Et ensuite alors que tout avait si bien commencé dans l’énonciation des principes vint un siècle de tristesse.
Napoléon Ier, le liberticide, d’abord qui commença par rétablir la censure, ce que font tous les dictateurs lorsqu’ils arrivent au pouvoir, créa une nouvelle noblesse et signa un concordat avec le Vatican. Ce n’était rien à côté de la Restauration. Louis XVIII, Charles X et la noblesse revenue de l’exil, qui n’avaient rien appris ni rien retenu, firent régner la Terreur blanche et tinrent les Lumières pour responsables de la Révolution.
Toutefois les souffrances endurées permirent l’apparition d’un esprit de résistance. Malgré la censure et la police, les Républicains qui feront 1848 se nourrissent des Lumières.

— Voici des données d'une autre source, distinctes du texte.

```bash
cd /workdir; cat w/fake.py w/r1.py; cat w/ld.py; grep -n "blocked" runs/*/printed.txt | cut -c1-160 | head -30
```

La IIème République, à la vie si courte, recherchera le bien du Peuple et sera violemment anticléricale.
Napoléon III le Petit chaussera les bottes de son oncle, s’apercevra un peu tard qu’elles lui faisaient mal et disparaîtra dans la débâcle de 1870.
La Commune au cours de sa vie si courte tentera en vain de reprendre le flambeau des Lumières, mais elle aura néanmoins le temps de décider de nouveau de la séparation de l’église et de l’Etat..
Il faudra attendre que la IIIème République, d’abord surnommée « la Gueuse » par les cléricaux, s’affermisse pour qu’enfin naisse la Loi du 9 Décembre 1905, garante de la Liberté et de la tranquillité publique.

C’est dire qu’en 1905, l’union du Cœur et de la Raison a enfin été célébrée.